(RTTNews) – The Hong Kong stock market on Friday ended the two-day losing streak in which it had stumbled almost 400 points or 1.7 percent. The Hang Seng Index now rests just above the 24,450-point plateau although it’s likely to open in the red again on Monday.
The global forecast for the Asian markets is soft with continued pressure expected on the technology stocks, along with concerns over the economic recovery. The European and U.S. markets were down on Friday and the Asian markets are tipped to follow that lead.
The Hang Seng finished modestly higher on Friday as gains from the financials and insurance companies were capped by weakness from the casinos and oil companies.
For the day, the index advanced 114.56 points or 0.47 percent to finish at 24,455.41 after trading between 24,295.01 and 24,501.16.

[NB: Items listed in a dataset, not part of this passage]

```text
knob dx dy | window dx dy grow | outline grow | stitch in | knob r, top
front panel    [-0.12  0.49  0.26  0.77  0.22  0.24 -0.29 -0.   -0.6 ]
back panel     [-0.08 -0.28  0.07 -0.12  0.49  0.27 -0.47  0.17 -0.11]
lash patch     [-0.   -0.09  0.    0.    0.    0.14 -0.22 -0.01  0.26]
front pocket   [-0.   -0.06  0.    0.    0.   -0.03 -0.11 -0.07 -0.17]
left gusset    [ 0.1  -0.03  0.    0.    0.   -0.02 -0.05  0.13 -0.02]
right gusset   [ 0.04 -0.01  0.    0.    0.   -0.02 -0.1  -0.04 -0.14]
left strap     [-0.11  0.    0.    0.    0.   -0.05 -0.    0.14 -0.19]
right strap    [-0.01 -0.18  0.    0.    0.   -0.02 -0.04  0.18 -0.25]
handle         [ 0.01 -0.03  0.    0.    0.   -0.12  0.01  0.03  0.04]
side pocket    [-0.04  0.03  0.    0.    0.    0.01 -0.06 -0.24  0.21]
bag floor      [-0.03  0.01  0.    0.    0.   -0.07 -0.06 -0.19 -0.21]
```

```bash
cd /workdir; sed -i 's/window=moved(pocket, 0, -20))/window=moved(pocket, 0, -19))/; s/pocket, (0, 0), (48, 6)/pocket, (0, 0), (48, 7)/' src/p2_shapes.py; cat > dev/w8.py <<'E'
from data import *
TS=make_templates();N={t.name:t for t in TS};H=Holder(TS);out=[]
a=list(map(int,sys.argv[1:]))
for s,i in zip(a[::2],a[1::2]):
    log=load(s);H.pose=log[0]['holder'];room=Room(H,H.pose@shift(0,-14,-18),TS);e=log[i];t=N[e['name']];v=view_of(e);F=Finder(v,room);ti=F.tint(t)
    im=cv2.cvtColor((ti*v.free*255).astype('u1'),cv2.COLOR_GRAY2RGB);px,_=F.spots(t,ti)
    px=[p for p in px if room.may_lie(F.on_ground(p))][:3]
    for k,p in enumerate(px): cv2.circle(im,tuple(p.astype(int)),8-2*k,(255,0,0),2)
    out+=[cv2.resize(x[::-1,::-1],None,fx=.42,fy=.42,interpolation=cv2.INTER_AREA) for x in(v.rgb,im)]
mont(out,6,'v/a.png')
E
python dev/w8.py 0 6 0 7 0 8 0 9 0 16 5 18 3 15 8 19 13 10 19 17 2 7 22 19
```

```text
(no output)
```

Among the actives, China Life Insurance surged 4.50 percent, while China Mengniu Dairy plummeted 3.17 percent, Wharf Real Estate plunged 2.57 percent, Ping An Insurance soared 2.39 percent, Hang Lung Properties tanked 2.16 percent, New World Development spiked 1.42 percent, CITIC tumbled 1.40 percent, AAC Technologies skidded 1.31 percent, AIA Group accelerated 1.20 percent, Galaxy Entertainment sank 0.86 percent, China Resources Land rallied 0.84 percent, CNOOC dropped 0.84 percent, Hong Kong & China Gas shed 0.53 percent, Techtronic Industries lost 0.40 percent, Tencent Holdings fell 0.38 percent, Sands China and China Petroleum and Chemical (Sinopec) both slid 0.30 percent, Industrial and Commercial Bank of China collected 0.24 percent, Sino Land eased 0.21 percent, WH Group added 0.15 percent, CSPC Pharmaceutical gained 0.13 percent, China Mobile rose 0.10 percent and BOC Hong Kong was unchanged.
The lead from Wall Street is negative as stocks initially showed a lack of direction on Friday but fell firmly under pressure as the day progressed, extending recent losses.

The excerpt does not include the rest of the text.